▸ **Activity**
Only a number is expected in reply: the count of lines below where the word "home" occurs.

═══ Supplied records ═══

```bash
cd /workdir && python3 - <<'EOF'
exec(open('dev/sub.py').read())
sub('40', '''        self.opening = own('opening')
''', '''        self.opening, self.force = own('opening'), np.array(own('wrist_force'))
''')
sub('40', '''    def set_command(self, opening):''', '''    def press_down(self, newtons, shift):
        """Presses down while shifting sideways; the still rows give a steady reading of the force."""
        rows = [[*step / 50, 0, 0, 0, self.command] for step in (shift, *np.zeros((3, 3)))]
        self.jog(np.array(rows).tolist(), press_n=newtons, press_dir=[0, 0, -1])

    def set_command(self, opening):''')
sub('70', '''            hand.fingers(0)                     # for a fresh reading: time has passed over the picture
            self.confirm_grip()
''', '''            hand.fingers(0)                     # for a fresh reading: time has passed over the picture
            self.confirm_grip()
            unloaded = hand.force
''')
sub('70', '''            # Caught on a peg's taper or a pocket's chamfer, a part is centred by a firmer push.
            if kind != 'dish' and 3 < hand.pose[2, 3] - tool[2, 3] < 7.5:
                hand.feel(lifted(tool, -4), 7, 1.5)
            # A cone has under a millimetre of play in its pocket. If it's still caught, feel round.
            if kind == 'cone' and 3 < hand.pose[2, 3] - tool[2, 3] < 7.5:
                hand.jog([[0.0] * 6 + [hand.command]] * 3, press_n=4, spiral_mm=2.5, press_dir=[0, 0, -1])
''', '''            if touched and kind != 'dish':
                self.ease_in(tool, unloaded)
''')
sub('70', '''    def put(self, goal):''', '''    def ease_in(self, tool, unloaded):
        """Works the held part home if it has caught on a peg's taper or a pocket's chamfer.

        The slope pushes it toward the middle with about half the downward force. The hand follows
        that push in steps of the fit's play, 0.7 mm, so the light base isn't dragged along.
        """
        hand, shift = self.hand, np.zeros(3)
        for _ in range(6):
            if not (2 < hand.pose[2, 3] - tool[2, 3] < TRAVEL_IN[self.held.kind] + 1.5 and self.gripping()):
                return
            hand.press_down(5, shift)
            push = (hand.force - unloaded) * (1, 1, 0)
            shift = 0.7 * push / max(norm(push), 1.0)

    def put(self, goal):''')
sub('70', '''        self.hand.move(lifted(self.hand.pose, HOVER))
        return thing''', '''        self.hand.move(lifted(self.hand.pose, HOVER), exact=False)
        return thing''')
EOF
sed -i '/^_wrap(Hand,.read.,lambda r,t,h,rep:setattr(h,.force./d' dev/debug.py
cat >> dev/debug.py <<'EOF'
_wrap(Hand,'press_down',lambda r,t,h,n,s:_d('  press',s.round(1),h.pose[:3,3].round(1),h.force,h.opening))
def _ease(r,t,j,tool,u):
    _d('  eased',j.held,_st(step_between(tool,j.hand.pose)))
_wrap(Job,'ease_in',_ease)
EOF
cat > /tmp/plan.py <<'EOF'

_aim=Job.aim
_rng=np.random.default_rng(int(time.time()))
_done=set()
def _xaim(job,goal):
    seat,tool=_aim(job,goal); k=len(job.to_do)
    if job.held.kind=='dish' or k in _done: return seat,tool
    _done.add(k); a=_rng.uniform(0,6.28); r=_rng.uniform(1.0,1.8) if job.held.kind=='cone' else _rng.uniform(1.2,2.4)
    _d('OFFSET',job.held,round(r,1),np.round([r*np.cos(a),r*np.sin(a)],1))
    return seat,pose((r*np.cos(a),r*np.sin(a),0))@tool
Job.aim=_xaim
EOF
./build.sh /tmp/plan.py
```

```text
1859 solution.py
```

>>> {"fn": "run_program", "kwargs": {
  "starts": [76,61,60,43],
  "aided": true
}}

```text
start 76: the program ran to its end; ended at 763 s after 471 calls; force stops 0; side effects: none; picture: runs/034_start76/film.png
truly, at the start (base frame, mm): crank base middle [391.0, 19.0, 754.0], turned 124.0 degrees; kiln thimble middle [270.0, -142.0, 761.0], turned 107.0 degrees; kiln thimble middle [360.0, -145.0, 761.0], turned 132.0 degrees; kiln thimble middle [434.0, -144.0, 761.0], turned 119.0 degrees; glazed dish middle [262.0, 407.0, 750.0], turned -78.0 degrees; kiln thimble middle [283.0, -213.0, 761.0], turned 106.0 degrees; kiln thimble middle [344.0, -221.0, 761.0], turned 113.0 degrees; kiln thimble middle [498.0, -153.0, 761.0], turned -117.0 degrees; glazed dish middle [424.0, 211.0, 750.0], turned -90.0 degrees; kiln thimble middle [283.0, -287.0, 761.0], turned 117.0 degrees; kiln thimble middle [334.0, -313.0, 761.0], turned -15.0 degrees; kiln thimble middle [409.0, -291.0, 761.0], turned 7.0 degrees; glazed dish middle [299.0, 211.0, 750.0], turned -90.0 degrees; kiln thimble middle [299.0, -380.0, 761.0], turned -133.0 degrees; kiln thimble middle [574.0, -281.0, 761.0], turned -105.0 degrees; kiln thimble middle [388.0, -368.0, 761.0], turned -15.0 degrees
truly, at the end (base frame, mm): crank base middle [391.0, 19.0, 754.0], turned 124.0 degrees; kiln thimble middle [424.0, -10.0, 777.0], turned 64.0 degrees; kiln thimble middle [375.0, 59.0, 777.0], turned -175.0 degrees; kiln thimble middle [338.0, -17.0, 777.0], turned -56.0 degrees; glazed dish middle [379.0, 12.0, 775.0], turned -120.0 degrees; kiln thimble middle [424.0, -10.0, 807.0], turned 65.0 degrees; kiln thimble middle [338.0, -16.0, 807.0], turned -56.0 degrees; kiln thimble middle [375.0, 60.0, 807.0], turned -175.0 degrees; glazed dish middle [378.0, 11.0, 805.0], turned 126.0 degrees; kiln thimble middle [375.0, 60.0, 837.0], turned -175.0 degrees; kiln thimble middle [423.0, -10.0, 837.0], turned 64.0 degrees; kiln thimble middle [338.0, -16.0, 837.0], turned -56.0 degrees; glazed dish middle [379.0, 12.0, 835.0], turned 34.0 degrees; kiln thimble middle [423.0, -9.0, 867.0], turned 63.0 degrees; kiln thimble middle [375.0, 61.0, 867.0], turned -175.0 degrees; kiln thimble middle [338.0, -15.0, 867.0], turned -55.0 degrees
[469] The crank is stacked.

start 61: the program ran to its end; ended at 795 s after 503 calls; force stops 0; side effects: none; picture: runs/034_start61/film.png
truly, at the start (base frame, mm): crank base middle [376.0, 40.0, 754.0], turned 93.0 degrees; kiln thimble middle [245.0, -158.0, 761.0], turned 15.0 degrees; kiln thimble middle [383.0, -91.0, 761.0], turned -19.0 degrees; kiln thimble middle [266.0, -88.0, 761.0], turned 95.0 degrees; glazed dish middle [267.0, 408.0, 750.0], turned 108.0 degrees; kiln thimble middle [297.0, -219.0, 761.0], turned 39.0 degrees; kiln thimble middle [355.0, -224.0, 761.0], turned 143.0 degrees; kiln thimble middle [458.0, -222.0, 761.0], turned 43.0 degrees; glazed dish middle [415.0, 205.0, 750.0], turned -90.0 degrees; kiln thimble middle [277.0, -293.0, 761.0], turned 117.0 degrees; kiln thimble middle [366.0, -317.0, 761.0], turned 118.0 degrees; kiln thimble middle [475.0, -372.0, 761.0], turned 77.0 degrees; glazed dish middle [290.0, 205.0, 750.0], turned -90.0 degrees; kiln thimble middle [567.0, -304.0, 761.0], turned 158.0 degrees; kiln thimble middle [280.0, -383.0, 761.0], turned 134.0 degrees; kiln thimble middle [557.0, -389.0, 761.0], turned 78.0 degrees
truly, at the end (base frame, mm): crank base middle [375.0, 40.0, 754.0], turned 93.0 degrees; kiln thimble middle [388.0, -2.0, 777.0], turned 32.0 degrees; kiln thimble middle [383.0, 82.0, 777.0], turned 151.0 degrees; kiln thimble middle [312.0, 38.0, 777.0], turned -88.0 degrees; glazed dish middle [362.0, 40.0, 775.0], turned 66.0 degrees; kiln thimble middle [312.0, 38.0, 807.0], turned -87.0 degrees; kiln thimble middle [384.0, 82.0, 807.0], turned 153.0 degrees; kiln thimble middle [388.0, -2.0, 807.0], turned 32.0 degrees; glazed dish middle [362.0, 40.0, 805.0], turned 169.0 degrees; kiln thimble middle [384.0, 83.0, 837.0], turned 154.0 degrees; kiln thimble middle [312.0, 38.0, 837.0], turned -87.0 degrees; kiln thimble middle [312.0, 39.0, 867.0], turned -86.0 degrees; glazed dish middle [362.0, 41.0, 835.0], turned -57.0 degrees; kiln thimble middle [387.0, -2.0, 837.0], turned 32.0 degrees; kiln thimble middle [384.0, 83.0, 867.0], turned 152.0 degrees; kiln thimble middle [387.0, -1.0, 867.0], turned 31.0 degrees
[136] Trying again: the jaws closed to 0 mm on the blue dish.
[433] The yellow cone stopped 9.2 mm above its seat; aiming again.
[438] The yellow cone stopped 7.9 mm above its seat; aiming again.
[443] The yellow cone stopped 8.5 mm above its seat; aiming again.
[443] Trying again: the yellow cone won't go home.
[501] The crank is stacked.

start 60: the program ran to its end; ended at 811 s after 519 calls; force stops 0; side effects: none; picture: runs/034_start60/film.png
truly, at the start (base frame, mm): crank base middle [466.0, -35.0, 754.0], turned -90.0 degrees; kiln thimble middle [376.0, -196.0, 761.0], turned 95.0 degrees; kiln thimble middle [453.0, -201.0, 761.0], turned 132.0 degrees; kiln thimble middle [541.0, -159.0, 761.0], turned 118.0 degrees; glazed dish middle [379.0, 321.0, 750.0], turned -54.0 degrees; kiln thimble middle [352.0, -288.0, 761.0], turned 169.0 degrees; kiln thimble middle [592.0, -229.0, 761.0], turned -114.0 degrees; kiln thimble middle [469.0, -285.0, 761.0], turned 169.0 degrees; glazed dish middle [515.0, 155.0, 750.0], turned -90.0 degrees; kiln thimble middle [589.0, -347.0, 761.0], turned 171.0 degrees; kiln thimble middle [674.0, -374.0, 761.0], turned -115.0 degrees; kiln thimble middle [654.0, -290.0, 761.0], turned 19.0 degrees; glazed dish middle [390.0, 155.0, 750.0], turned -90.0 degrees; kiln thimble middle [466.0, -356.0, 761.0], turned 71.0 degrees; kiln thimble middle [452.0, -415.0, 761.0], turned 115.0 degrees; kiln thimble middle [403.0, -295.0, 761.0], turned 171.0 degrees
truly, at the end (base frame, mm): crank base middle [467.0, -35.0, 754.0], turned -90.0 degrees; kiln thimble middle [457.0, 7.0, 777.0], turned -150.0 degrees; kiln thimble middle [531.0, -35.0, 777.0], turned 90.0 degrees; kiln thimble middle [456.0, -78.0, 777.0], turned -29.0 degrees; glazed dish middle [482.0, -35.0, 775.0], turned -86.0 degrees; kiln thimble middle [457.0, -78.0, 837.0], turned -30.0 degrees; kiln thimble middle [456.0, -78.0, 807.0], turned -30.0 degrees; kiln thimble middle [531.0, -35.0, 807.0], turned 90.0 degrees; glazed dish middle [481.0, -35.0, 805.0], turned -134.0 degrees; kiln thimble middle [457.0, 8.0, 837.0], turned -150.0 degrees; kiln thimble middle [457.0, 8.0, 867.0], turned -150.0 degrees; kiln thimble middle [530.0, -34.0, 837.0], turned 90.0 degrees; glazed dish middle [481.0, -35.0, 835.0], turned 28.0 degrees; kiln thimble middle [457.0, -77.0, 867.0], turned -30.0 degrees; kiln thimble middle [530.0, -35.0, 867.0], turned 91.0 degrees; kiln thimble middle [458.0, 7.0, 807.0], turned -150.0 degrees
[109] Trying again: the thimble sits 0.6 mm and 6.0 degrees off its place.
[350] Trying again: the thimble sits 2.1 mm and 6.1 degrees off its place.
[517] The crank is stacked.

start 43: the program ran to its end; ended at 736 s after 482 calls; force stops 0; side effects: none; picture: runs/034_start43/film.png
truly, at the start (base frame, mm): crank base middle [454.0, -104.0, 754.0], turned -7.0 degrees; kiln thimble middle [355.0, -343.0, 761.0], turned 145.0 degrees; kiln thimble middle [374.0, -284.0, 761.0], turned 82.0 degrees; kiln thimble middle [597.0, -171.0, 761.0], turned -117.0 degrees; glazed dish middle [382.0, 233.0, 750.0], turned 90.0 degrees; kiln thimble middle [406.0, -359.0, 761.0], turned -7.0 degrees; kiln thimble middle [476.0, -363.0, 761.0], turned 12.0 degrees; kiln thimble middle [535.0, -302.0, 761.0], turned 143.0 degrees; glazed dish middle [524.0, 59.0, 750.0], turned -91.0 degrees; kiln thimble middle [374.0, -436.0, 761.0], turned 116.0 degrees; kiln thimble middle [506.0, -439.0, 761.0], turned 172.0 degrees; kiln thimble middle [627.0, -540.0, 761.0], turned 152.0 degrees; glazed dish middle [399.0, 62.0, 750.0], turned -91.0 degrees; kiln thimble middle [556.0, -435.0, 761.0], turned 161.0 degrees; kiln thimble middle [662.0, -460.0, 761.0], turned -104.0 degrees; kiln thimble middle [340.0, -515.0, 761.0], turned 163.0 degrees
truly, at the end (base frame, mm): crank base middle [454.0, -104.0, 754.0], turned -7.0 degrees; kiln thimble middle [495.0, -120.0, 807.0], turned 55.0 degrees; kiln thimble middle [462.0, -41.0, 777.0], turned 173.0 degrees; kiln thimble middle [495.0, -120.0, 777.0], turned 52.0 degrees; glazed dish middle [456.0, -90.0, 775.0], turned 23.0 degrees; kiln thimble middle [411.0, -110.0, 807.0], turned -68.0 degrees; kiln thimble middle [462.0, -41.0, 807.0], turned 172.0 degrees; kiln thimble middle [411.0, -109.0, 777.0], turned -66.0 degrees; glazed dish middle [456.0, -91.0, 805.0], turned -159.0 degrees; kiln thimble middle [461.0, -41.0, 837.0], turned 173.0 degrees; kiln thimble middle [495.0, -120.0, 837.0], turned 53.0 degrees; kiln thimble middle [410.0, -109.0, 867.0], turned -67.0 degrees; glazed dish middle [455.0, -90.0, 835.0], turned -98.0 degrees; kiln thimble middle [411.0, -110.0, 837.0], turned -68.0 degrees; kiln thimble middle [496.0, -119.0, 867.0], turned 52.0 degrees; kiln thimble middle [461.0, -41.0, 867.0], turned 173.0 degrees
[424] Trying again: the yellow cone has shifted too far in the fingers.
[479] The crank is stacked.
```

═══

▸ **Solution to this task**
2